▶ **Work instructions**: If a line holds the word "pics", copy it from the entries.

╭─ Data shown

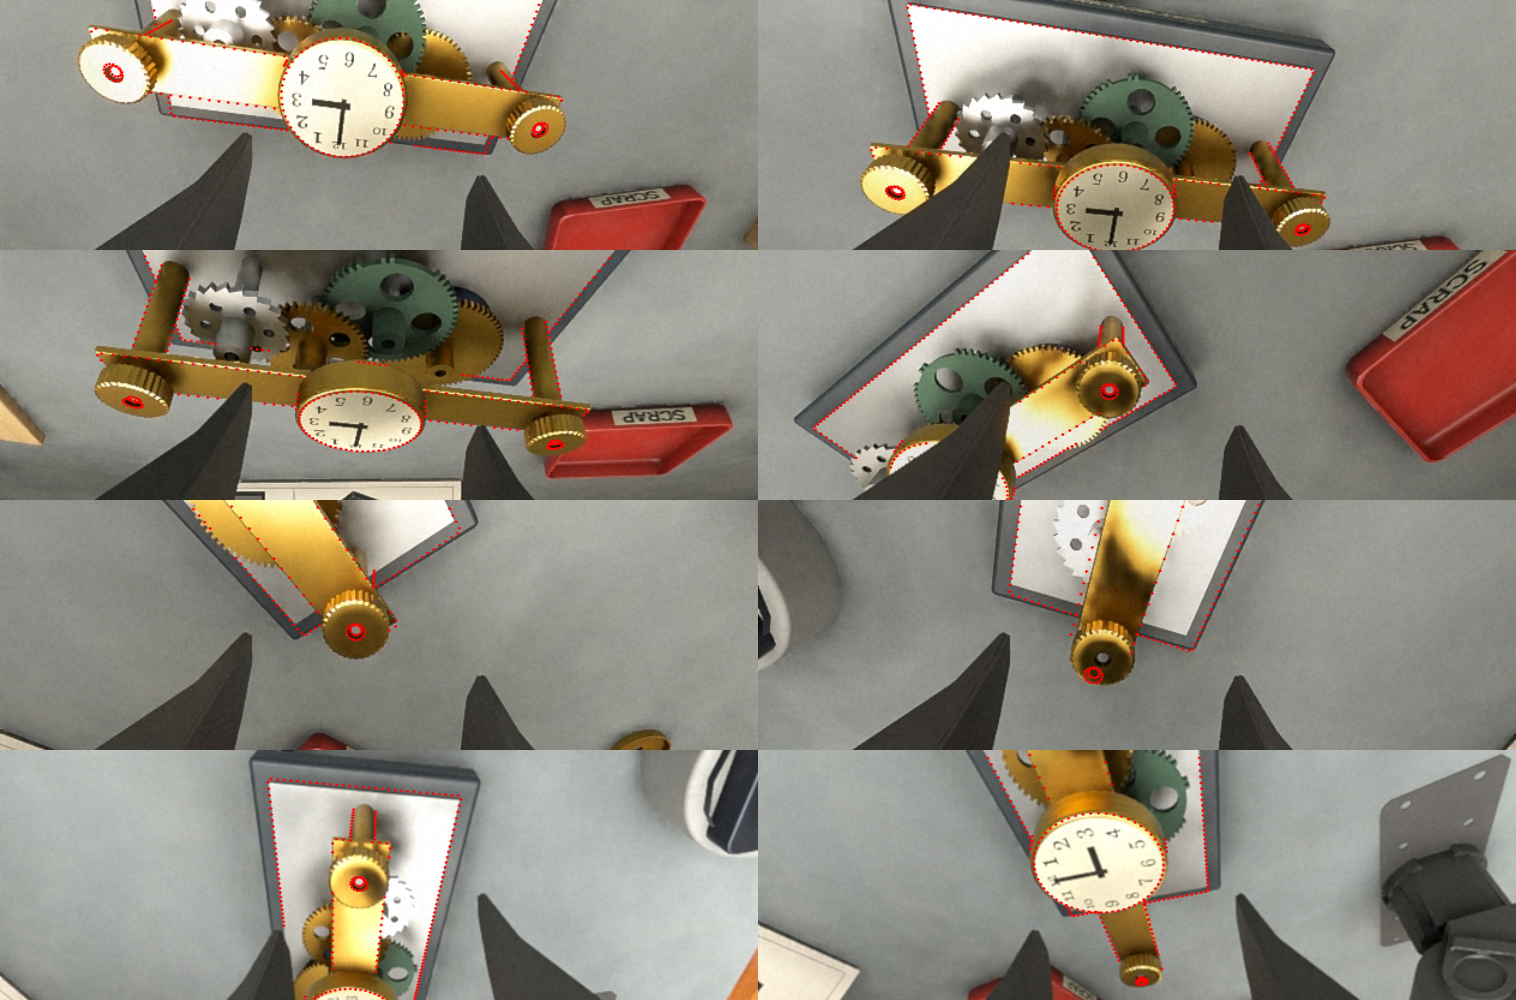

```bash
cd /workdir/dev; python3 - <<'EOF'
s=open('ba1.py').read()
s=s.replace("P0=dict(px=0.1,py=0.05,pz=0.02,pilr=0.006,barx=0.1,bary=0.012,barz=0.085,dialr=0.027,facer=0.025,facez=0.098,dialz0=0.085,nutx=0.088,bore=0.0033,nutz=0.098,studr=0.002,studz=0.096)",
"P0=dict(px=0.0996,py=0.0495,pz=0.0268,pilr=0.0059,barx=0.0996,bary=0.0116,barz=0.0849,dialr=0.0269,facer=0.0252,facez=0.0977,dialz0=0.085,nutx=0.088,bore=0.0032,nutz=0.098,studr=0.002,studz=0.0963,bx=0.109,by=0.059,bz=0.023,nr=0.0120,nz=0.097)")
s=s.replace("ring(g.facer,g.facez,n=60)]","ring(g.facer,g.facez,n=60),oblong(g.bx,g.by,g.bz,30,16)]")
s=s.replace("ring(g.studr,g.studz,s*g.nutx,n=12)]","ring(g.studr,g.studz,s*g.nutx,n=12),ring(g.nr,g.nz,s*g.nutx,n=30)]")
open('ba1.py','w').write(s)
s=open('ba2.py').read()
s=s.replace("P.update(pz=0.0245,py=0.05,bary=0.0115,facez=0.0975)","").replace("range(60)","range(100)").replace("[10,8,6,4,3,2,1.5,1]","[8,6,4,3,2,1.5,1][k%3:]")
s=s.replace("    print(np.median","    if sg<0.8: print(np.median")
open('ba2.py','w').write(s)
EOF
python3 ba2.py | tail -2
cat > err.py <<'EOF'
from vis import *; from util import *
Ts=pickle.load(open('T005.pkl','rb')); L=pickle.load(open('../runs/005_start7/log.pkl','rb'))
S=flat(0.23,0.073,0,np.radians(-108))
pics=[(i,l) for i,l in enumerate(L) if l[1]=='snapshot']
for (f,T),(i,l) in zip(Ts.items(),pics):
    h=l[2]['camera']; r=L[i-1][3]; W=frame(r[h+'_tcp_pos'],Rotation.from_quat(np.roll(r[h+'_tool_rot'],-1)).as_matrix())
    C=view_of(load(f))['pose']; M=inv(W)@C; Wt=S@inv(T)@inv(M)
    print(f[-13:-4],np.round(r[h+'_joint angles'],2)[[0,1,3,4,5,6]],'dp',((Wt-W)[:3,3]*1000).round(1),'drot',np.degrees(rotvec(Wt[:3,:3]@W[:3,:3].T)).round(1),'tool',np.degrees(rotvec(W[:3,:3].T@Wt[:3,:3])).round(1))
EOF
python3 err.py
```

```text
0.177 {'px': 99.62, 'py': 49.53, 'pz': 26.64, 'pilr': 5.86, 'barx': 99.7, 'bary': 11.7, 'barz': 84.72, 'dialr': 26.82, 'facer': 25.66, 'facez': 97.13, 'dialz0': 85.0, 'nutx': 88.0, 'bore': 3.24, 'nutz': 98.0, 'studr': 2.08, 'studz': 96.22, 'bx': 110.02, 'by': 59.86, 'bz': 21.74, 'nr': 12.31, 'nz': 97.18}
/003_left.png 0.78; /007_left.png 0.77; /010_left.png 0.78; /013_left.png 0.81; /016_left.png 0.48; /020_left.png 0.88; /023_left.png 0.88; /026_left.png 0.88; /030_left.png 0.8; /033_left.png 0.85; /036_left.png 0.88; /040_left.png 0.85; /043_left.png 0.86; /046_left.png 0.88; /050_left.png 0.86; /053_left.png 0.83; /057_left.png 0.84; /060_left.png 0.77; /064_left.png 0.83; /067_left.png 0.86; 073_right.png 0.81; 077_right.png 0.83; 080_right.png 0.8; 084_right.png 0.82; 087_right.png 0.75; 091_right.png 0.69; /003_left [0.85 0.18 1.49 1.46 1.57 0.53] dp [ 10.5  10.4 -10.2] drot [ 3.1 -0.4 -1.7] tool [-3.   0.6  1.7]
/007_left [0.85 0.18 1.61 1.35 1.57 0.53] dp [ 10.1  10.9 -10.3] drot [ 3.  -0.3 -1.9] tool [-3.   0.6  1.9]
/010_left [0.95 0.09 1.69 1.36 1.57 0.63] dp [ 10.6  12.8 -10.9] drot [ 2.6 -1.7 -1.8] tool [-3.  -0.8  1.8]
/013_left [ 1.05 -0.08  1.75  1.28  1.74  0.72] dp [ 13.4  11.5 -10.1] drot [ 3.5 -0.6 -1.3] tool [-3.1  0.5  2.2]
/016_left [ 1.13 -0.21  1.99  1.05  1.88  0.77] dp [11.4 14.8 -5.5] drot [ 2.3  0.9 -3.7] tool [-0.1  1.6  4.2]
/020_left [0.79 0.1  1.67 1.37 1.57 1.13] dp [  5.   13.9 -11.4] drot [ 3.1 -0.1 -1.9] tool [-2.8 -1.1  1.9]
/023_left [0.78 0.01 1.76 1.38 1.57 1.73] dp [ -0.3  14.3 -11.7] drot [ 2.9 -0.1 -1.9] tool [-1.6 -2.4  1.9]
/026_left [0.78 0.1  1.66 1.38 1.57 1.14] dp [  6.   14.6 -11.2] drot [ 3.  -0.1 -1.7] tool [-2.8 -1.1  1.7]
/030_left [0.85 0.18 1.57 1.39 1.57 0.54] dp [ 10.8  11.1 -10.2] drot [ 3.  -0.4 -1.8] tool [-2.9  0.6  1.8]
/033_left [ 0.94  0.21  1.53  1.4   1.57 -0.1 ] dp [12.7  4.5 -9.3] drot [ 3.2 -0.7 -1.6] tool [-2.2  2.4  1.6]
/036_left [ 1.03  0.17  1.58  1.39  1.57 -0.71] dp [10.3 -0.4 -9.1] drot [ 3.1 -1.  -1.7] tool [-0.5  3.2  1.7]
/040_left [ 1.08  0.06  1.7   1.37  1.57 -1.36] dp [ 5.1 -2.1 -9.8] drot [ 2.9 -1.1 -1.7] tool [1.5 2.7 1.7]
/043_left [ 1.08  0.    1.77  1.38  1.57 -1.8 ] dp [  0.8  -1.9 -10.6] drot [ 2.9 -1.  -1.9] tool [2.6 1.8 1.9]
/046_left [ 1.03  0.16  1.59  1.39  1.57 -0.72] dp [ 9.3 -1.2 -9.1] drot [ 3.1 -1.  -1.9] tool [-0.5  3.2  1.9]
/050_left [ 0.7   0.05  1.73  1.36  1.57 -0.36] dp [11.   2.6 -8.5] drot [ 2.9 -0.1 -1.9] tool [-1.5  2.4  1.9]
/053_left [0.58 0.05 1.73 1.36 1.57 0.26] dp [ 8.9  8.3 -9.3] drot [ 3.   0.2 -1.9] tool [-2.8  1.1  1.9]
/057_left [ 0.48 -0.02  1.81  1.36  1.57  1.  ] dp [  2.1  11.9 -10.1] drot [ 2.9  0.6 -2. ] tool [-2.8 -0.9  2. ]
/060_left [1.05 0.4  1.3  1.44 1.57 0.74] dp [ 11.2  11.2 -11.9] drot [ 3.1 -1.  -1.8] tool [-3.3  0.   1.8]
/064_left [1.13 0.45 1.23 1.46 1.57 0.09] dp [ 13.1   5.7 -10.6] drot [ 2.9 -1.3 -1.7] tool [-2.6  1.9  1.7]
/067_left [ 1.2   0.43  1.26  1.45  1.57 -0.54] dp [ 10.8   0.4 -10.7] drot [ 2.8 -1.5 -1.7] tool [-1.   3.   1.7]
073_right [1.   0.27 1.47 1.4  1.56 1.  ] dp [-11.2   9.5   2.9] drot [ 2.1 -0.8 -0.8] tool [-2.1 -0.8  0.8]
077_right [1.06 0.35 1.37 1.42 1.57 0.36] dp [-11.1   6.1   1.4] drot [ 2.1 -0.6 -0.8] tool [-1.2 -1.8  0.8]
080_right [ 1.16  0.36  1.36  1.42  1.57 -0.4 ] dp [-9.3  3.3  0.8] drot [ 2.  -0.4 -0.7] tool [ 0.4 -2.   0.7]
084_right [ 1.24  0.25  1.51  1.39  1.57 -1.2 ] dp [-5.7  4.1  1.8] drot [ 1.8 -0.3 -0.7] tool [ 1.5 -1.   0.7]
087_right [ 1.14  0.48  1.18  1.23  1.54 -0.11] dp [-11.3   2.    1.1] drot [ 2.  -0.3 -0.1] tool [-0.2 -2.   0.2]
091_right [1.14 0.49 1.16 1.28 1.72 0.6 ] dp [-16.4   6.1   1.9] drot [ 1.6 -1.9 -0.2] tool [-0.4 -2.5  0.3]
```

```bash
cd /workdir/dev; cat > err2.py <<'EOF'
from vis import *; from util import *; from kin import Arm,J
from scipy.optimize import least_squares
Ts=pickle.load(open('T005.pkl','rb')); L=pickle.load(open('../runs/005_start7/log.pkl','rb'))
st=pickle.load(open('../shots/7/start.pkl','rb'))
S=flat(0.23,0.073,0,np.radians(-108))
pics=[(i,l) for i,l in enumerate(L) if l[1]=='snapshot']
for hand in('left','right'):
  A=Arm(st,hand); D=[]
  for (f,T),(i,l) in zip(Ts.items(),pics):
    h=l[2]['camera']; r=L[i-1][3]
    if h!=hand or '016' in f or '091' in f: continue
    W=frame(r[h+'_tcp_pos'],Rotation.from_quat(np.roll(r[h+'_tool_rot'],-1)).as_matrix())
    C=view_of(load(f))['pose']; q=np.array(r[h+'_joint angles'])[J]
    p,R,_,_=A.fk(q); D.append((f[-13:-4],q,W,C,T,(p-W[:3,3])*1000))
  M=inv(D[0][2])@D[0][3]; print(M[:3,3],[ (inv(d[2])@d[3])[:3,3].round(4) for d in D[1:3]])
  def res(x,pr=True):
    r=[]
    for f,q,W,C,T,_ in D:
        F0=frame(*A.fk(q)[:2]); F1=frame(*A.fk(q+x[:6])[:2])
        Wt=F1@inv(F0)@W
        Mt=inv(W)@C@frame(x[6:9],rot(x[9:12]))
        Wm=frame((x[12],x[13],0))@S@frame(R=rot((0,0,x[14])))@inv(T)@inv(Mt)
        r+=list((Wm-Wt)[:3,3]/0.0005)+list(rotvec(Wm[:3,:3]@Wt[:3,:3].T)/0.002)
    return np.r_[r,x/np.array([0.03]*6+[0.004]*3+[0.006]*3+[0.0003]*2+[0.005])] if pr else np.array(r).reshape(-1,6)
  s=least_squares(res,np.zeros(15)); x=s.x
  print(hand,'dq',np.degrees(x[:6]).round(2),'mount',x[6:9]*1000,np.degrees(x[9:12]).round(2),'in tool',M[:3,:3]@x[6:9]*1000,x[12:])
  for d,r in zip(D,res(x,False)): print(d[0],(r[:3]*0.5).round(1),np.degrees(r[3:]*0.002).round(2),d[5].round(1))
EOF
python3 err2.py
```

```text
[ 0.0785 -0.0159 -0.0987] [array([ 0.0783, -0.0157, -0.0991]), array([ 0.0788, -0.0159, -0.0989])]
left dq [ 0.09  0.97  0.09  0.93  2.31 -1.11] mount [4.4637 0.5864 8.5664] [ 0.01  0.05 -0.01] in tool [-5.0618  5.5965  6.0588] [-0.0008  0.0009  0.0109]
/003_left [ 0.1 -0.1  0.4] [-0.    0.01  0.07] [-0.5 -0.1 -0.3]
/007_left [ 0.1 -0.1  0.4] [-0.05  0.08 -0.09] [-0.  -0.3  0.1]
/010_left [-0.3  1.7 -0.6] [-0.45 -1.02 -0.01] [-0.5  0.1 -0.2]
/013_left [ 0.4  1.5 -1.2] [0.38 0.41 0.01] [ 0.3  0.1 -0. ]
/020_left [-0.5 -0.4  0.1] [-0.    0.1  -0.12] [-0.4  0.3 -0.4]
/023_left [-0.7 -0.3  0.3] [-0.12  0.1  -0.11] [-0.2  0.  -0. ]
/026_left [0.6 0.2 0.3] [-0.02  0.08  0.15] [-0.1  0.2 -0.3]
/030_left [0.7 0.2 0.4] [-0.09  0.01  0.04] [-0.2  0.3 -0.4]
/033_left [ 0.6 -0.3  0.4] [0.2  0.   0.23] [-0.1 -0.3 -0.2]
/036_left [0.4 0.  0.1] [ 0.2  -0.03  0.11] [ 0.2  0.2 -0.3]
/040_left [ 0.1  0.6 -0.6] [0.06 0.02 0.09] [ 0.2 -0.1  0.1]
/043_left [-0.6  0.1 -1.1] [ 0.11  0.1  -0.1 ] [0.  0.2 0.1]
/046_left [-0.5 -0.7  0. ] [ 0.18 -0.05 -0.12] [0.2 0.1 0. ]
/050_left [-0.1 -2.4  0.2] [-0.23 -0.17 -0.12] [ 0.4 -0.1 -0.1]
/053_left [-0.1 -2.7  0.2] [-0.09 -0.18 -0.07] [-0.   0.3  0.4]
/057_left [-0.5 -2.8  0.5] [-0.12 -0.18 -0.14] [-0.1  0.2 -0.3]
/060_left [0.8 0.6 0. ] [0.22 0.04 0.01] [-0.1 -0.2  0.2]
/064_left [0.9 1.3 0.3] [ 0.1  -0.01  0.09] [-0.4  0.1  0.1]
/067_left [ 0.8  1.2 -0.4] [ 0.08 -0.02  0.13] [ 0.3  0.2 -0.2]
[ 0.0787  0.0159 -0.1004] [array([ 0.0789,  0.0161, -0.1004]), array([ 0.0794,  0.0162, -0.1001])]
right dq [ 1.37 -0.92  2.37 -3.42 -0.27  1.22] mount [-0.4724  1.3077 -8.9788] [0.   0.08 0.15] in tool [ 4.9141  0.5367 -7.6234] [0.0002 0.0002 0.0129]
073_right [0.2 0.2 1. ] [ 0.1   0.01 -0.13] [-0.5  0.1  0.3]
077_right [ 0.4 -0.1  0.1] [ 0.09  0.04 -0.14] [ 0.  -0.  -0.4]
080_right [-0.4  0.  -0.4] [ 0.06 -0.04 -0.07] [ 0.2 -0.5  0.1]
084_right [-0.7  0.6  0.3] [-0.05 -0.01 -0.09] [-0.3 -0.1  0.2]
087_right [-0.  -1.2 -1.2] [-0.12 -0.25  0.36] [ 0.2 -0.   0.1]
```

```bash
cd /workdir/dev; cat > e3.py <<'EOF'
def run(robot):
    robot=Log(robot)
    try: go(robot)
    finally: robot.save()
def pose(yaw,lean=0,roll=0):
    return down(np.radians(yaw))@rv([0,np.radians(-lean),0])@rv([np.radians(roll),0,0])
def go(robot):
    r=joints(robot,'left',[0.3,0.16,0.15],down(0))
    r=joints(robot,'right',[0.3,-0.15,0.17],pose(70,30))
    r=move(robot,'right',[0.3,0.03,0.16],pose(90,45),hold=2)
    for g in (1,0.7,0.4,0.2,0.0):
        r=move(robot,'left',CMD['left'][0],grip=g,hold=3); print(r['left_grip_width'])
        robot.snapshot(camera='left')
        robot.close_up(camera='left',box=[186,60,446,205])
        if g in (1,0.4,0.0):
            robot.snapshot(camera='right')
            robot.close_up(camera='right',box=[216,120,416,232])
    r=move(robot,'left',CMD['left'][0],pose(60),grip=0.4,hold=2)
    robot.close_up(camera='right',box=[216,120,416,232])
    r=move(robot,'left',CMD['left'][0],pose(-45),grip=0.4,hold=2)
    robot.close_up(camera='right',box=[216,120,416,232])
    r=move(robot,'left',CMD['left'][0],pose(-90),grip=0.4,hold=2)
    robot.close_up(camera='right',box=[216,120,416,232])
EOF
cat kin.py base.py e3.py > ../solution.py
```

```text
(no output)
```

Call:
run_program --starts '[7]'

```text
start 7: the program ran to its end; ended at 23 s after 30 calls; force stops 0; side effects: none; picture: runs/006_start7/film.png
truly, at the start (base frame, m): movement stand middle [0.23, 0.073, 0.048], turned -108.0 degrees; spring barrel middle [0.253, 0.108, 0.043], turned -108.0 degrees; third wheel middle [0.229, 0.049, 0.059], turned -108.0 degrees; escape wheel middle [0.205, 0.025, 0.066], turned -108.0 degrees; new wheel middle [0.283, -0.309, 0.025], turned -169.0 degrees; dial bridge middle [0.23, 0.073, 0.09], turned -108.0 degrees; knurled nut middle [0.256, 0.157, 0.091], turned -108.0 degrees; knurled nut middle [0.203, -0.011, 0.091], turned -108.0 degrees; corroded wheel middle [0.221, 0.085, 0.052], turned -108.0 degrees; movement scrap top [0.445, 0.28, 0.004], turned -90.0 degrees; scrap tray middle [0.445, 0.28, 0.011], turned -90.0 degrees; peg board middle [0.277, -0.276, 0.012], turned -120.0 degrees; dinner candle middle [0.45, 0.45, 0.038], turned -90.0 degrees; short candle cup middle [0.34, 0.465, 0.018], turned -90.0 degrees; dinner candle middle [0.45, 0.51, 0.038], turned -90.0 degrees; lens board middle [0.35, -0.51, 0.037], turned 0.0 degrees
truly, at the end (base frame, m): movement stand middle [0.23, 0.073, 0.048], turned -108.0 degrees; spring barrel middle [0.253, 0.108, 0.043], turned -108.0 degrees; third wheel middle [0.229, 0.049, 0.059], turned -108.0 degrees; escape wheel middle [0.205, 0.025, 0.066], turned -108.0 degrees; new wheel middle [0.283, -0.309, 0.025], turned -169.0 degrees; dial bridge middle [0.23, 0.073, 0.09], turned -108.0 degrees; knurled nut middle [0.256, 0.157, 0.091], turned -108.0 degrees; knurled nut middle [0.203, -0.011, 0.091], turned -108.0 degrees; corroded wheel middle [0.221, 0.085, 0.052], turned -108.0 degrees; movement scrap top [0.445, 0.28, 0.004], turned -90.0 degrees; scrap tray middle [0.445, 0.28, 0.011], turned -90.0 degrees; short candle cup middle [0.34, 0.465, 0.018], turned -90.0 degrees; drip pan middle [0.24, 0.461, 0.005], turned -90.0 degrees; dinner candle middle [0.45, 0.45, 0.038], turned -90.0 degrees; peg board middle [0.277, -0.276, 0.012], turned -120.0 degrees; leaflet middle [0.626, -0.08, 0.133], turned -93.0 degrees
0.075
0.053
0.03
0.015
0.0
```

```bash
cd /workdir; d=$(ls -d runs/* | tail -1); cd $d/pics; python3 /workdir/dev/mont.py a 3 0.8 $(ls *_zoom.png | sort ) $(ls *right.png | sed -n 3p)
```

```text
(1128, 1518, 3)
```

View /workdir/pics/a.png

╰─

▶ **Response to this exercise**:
pics=[(i,l) for i,l in enumerate(L) if l[1]=='snapshot']
for (f,T),(i,l) in zip(Ts.items(),pics):
pics=[(i,l) for i,l in enumerate(L) if l[1]=='snapshot']
  for (f,T),(i,l) in zip(Ts.items(),pics):
cd /workdir; d=$(ls -d runs/* | tail -1); cd $d/pics; python3 /workdir/dev/mont.py a 3 0.8 $(ls *_zoom.png | sort ) $(ls *right.png | sed -n 3p)
View /workdir/pics/a.png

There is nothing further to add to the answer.